GENERAL.

The trade to several of the ports having considerably diminished, I have as vacancies occurred, been able to recommend reductions in the staff by 13 officers and men, which will effect an annual saving of £1,932, without in any way impairing the efficiency of the Department.

Having visited all the lighthouses on the Queensland coast, I find the sites upon which the structures are erected have been selected with great care and judgment, and the illuminating apparatus of the most modern description (excepting Cape Moreton, which, however, shows an excellent light), and supplied principally by the eminent lighthouse engineers, Messrs. Chance Bros., of Birmingham.

Additional 1st or 2nd order lights are not necessary at present, but in the Inner Route and Torres Strait much time is lost by the mail and other large steamers through having to anchor at night. Steam vessels are fast superseding sailing vessels, and their number passing along this coast increases every month, which will soon render additional lights necessary.

Pintsch's gas for beacons, buoys, and light-vessels is being adopted to a great extent in Europe, Asia, America, and the Suez Canal. In the colony of Victoria Pintsch's gas buoys are also in use. It possesses great advantages, owing to the cheapness of first cost and to the fact that no outlay is necessary for lightkeepers, as the light burns from six weeks to two months without attention. This system of lighting is admirably adapted for use in the Inner Route and for the shifting channels at the entrance to Moreton Bay. Several lightships with their crews have been recently dispensed with in France, and gas buoys substituted.
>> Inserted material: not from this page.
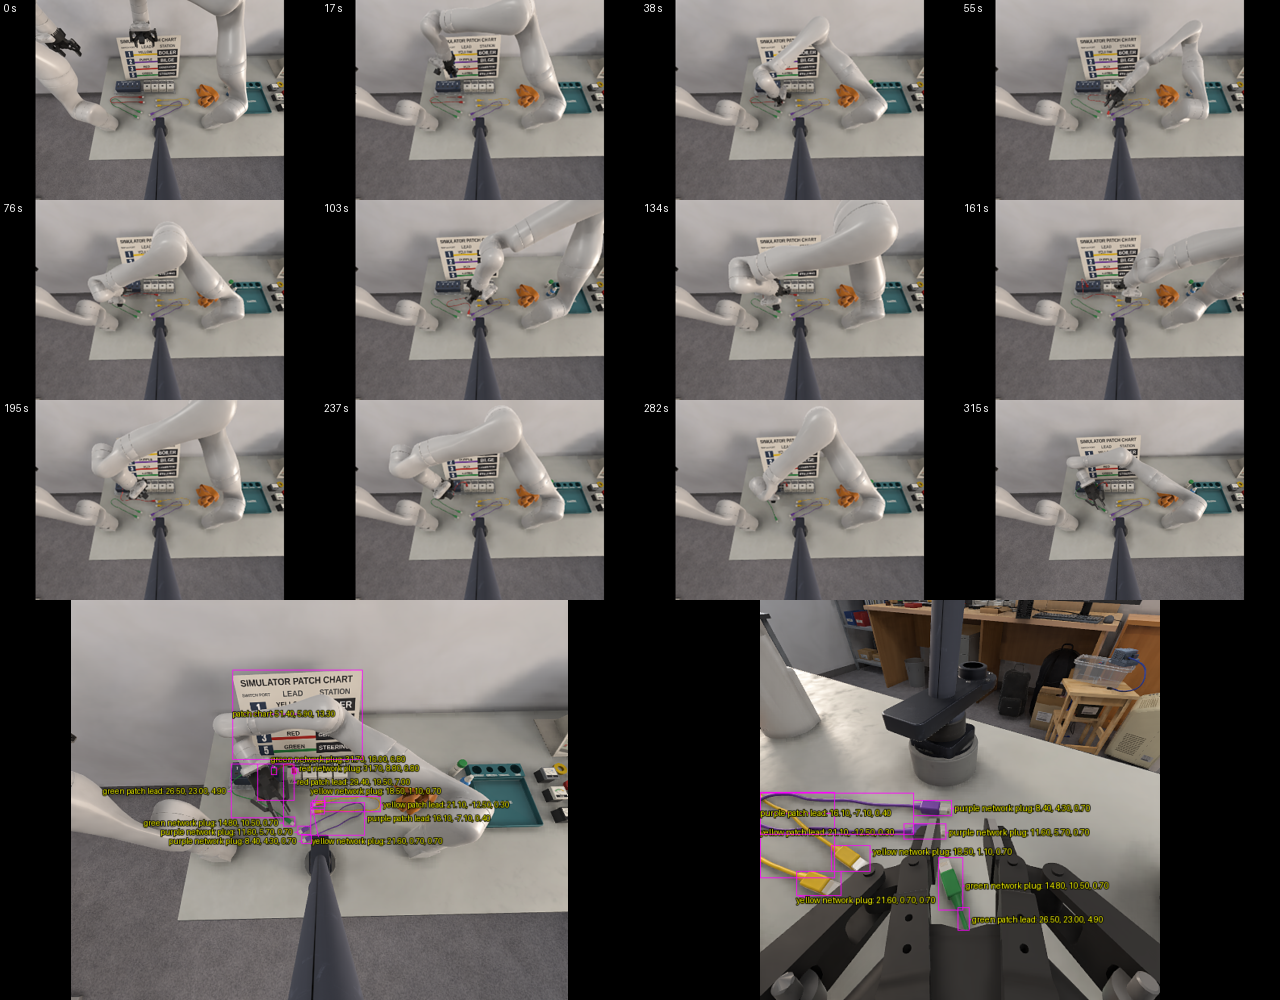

Another cheap and very effective light, the "Trotter Lindberg," is being introduced into the lighting system of Europe. This light is produced by burning paraffin or lythene oil in a specially designed apparatus. With the latter the light burns 14 days, and with the former 7 days without attention. A special feature of the apparatus is that an intermittent light is produced by the automatic action of a screen, which is made to revolve by the ascent of the heated air produced by the light. To mark the outer end of a cutting or narrow channel, the Trotter-Lindberg light might be utilised instead of a lightship. A lantern, with optical apparatus complete, costs about £100 to £125 in London.